A avaliação é da Famasul (Federação da Agricultura e Pecuária de Mato Grosso do Sul), que destaca a exclusão da carne bovina da nova cobrança , sendo este o principal item exportado pelo Estado ao mercado norte-americano.
Além da carne bovina, produtos como madeira, tilápia e couros também ficaram fora da tarifa adicional, reduzindo os efeitos da medida sobre a pauta de exportações sul-mato-grossense. A análise da Famasul foi elaborada com base em informações técnicas da CNA (Confederação da Agricultura e Pecuária do Brasil). Segundo a entidade, o resultado final da decisão norte-americana foi mais favorável do que o cenário inicialmente esperado.

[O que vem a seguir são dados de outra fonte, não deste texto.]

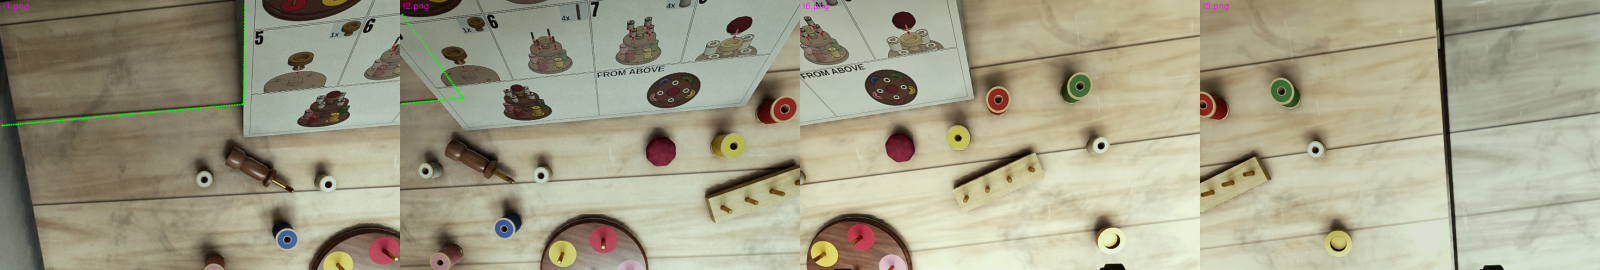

Os Estados Unidos representam cerca de 5% das exportações do agronegócio de Mato Grosso do Sul, enquanto a China concentra 52,2% das vendas externas do setor, consolidando-se como o principal parceiro comercial do Estado.
No cenário nacional, a CNA informa que aproximadamente 63,5% do valor das exportações do agronegócio brasileiro para os Estados Unidos permaneceram fora da tarifa adicional após a ampliação da lista de exceções.
Entre os produtos preservados estão carne bovina, café, laranja, suco de laranja, cacau, especiarias, café solúvel sem adição de sabor, mel orgânico, determinados pescados, madeira e couros.
A tarifa passa a valer a partir de 22 de julho e será aplicada apenas aos produtos que não integram a lista de exceções. Permanecem sujeitos à sobretaxa itens como açúcar, etanol, carne suína, máquinas, calçados e parte dos produtos industrializados. Já o aço e o alumínio continuam submetidos à tarifa de 50%.
Para a Famasul, a baixa participação dos Estados Unidos nas exportações estaduais e a preservação dos principais produtos comercializados pelo Estado contribuíram para minimizar os impactos imediatos da medida.
Ainda assim, a entidade ressalta que o cenário exige acompanhamento constante diante da possibilidade de mudanças futuras na política comercial norte-americana. A CNA também destaca que a relação comercial entre Brasil e Estados Unidos é considerada complementar.
Durante as discussões sobre a medida, empresas e importadores norte-americanos defenderam a continuidade das compras de produtos brasileiros, argumentando que eles abastecem cadeias produtivas locais e ajudam a evitar aumento de custos para a indústria dos EUA.
Os Estados Unidos são o segundo principal destino das exportações do agronegócio brasileiro. Em 2025, as vendas do setor para aquele mercado alcançaram cerca de US$ 12 bilhões, reforçando a relevância da parceria comercial entre os dois países.
Apesar da avaliação positiva para Mato Grosso do Sul, a Famasul afirma que continuará monitorando os desdobramentos da política comercial norte-americana em conjunto com a CNA, uma vez que eventuais alterações na lista de exceções poderão afetar a competitividade de alguns segmentos do agronegócio brasileiro.